NUCLEOTYPE

Electrocradiogram Findings in Hyperkalemia

Potassium plays an essential role in the electrical conduction through the heart. When serum potassium levels are higher than 5.5 mEq/L, there becomes an increased risk for lethal cardiac dysrhythmias and cardiac arrest.

Hyperkalemia is defined as a serum potassium level greater than 5.5 mEq/L. After this, you’ll start to see a step-wise progression of cardiac conduction abnormalities. However, it is important to note that the rate at which the serum potassium level rises is strongly related to the severity of the electrocardiogram (ECG) changes.
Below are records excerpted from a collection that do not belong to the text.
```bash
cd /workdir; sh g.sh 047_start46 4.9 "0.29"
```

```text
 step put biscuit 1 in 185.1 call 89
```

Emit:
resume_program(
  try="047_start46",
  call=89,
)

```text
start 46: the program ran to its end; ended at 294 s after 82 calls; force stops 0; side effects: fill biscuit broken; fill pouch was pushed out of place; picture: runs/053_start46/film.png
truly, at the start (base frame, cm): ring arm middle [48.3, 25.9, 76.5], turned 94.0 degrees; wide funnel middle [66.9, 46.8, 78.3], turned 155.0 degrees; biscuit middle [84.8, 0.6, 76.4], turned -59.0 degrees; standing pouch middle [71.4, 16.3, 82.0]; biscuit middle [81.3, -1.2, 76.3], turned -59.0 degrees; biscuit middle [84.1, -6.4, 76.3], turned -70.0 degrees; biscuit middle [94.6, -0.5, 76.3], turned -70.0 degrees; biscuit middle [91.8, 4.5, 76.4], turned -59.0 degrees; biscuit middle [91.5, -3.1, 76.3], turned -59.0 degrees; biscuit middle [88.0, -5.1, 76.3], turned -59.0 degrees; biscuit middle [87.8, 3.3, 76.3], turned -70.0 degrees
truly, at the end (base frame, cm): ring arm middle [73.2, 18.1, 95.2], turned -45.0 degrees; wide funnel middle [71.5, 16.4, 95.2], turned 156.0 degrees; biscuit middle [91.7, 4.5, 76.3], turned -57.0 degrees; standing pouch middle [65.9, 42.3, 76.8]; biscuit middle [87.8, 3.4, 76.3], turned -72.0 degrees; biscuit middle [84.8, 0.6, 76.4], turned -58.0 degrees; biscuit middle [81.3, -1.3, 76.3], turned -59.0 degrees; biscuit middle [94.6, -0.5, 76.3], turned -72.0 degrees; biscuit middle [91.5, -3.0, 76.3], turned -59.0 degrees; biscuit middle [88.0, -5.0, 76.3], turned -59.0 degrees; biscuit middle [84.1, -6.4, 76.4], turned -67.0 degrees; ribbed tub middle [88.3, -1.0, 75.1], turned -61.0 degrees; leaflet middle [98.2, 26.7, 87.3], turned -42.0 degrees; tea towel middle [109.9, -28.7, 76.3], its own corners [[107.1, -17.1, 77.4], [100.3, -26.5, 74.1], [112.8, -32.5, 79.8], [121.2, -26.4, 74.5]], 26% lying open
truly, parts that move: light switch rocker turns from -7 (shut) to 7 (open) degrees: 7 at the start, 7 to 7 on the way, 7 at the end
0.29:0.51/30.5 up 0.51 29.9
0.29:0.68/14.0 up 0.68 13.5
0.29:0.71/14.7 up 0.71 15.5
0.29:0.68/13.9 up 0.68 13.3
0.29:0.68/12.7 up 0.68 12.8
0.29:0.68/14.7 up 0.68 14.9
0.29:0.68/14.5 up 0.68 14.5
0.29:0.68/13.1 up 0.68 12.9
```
For example, patients who have chronically elevated serum potassium levels may have a relatively normal ECG.

Practice Case
Weakness and Heart Failure
A 62-year-old man with heart failure complains of profound weakness after a mycoardial infarction. An electrocardiogram reveals peaked T-waves.
Answer Case

Generally, you’ll want to be aware of some arbitrary levels after which you’ll start to see specific ECG changes:

  • Mild - serum potassium > 5.5 mEq/L
  • Moderate - serum potassium > 6.5 mEq/L
  • Severe - serum potassium > 7.0 mEq/L
  • Arrest - serum potassium > 9.0 mEq/L

Serum Potassium level > 5.5 mEq/L

Repolarization abnormalities

Remember repolarization of the ventricles on an EKG strip is represented as the T-wave. Therefore, repolarization abnormalities related to hyperkalemia affect the T-waves, specifically causing them to be “peaked”.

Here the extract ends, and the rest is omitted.